Trotz verhaltener Reaktionen aus dem Channel ist Fakt: All IP kommt bis 2018. »ISDN hat das End of Life erreicht«, sagt Markus Jodl, Kommunikationsleiter des Infrastrukturausbaus der Deutschen Telekom. »Unsere Ziele waren immer ambitioniert, aber dieser Termin bleibt fix.« Davon gehen auch verschiedene Unternehmen aus der ITK-Branche aus. »Mit Blick auf die derzeit sichtbaren Aktivitäten, speziell im Vertriebs- und Marketingbereich, halte ich das Jahr 2018 für eine absolut realistische Einschätzung«, sagt Bernd Büttner, Director Strategic Marketing bei Bintec Elmeg. Und auch Jürgen Städing, CPO bei NFon, sieht keine Problemstellung bei der Erreichung des Termins: »Die Telekom hat ihre Arbeit gemacht. Die Technik und die Bandbreiten sind da.«
Um diesen Plan umzusetzen, greift der Netzbetreiber zu teils vehementen Mitteln. Wie die Verbraucherzentrale Sachsen offenlegte, gingen in den vergangenen Wochen Schreiben an Privatkunden, in denen die Telekom dazu auffordert, sich für einen neuen IP-Tarif oder die Kündigung zu entscheiden. »Intern gab es ein langes Hin und Her, da es letztendlich eine Kündigung bleibt«, so Jodl gegenüber CRN. Die Vorlaufzeit von meist 4,5 Monaten sei jedoch angemessen und der Netzbetreiber biete die entsprechenden Alternativen an. »Die Anfrage nach Business-Lösungen hält sich noch in Grenzen, derzeit überwiegen Anfragen von verunsicherten Privatkunden, da die Telekom und deren Vertriebspartner hier viel Druck aufbauen«, sagt Wimmer. Unternehmenskunden sind laut Jodl nicht von entsprechenden Schreiben betroffen. In diesen Fällen arbeite die Telekom im Gespräch individuelle Lösungen aus.

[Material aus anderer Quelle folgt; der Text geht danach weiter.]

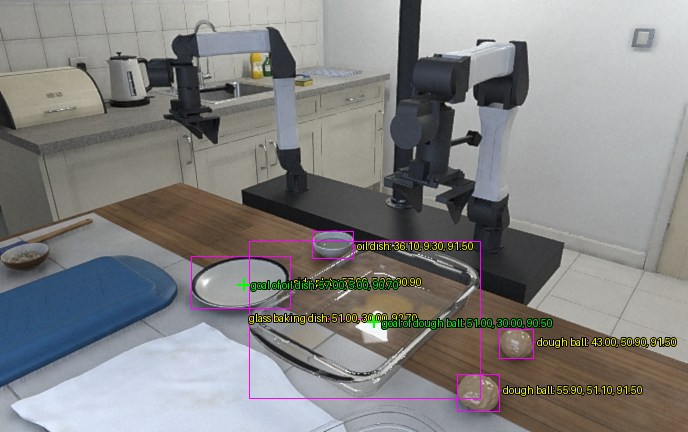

Trotz der moderateren Gangart im Unternehmensumfeld zeigt der Nachdruck des Netzbetreibers bei der Umsetzung, wie brennend das Thema All IP für die komplette Branche ist und quasi jede Minute an Bedeutung gewinnt. »Aktuell dürfte der Anteil von IP bei Amtsanschlüssen und SIP-Trunks bei unseren Kunden noch eher im niedrigen zweistelligen Bereich liegen«, sagt Michael Page, Vertriebsleiter bei Mitel Deutschland. »Doch erwarten wir, dass sich dieses Verhältnis kurz- bis mittelfristig sehr schnell zugunsten der SIP-Trunks deutlich verändern wird.« Ein vergleichbares Bild zeichnet sich in der Distributionslandschaft ab. »Die Nachfrage nach IP-basierten Telekommunikationslösungen ist gestiegen«, erklärt Hans-Jürgen Witfeld, Vertriebsleiter des Distributors Herweck. »Wir erwarten auch in den kommenden Jahren einen weiteren Anstieg und raten jedem Händler, seine Kunden entsprechend zu beraten.« Dieser Ratschlag bleibt in der Branche kein Einzelfall. Trotz der vielen Vorbehalte gegenüber der Zuverlässigkeit der reinen IP-Lösungen im Channel, weisen Branchenexperten auf die Unausweichlichkeit des Umstiegs hin (mehr erfahren Sie im Infokasten auf Seite 22) und die Notwendigkeit, besonders Neukunden schon jetzt mit der zukunftssicheren Technologie auszurüsten. »Für Unternehmen, die heute noch auf klassische Telefonanlagen ohne IP-Zugang oder Aufrüstbarkeit gesetzt haben, bedeutet die Umstellung im Jahr 2018 eine notwendige Investition in eine neue, moderne Telefonanlage«, erklärt Dagmar Geer, Vorstandsvorsitzende des Herstellers Innovaphone. »Möglicherweise wird das noch einmal einen neuen Schub für IP- und UC-Lösungen bedeuten.« Und auch Witfeld rät zur sofortigen Umstellung der TK-Systeme: »Welcher Kunde, sowohl Privat- als auch Geschäftskunde, möchte sich in spätestens drei bis vier Jahren um eine neue Telekommunikationslösung oder gar neue, unter Umständen kostenintensive Hardware kümmern?« Bestandkunden könnten hingegen, solange sich keine Hardwareengpässe einstellen, warten, bis bei ihnen das Netz auf IP umgestellt wird.